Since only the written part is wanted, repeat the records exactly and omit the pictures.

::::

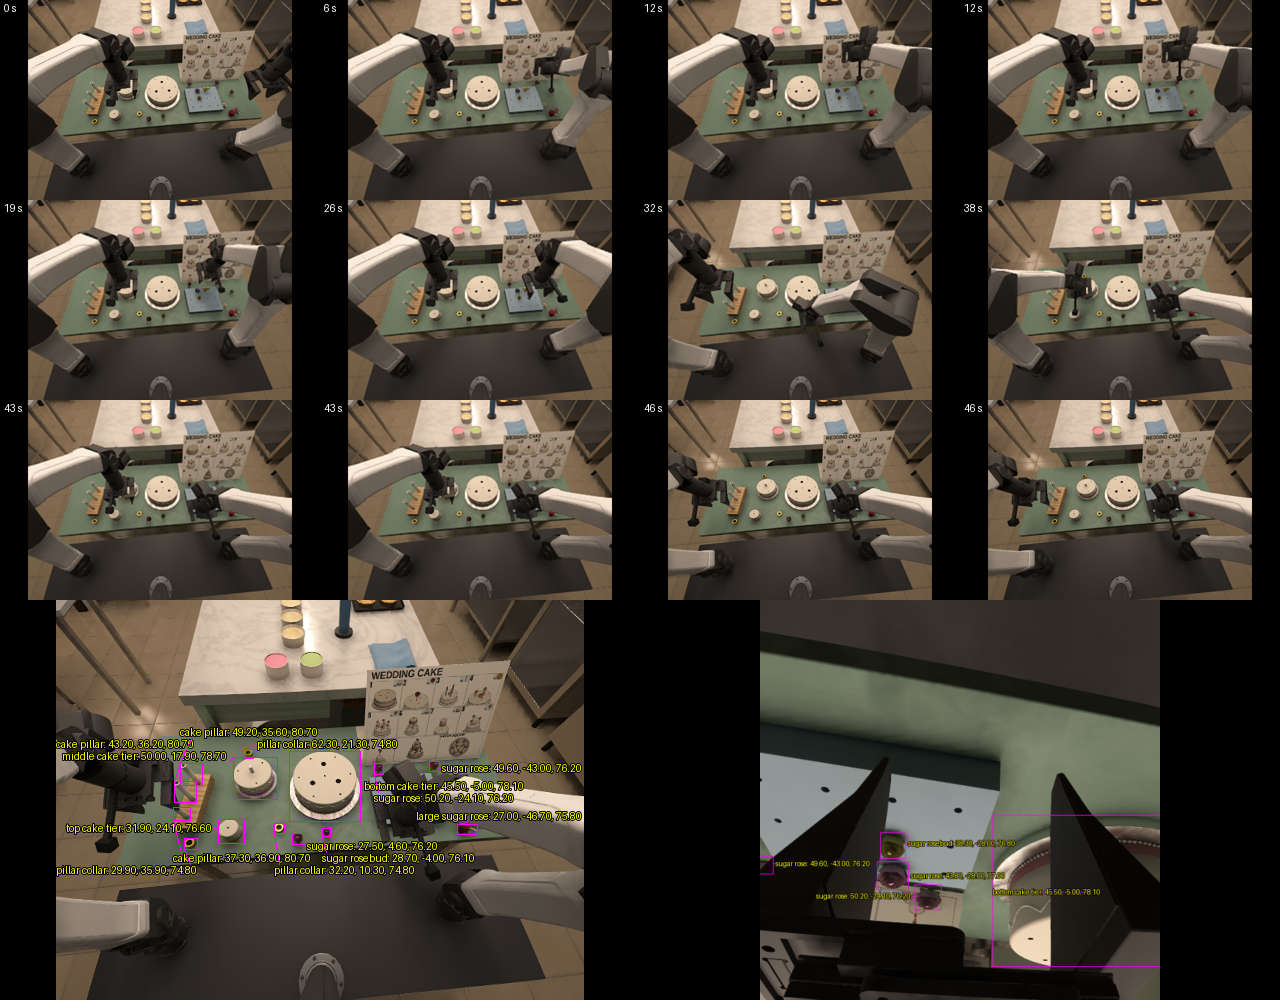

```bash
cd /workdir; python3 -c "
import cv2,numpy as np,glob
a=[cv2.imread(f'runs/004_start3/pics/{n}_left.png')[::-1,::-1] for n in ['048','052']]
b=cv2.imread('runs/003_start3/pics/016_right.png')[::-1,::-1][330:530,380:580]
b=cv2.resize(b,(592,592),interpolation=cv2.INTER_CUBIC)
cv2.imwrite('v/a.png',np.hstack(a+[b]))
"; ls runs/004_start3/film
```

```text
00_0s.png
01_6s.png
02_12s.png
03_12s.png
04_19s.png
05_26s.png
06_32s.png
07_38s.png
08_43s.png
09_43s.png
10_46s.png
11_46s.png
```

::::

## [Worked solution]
```bash
cd /workdir; python3 -c "
import cv2,numpy as np,glob
a=[cv2.imread(f'runs/004_start3/pics/{n}_left.png')[::-1,::-1] for n in ['048','052']]
b=cv2.imread('runs/003_start3/pics/016_right.png')[::-1,::-1][330:530,380:580]
b=cv2.resize(b,(592,592),interpolation=cv2.INTER_CUBIC)
cv2.imwrite('v/a.png',np.hstack(a+[b]))
"; ls runs/004_start3/film
```

```text
00_0s.png
01_6s.png
02_12s.png
03_12s.png
04_19s.png
05_26s.png
06_32s.png
07_38s.png
08_43s.png
09_43s.png
10_46s.png
11_46s.png
```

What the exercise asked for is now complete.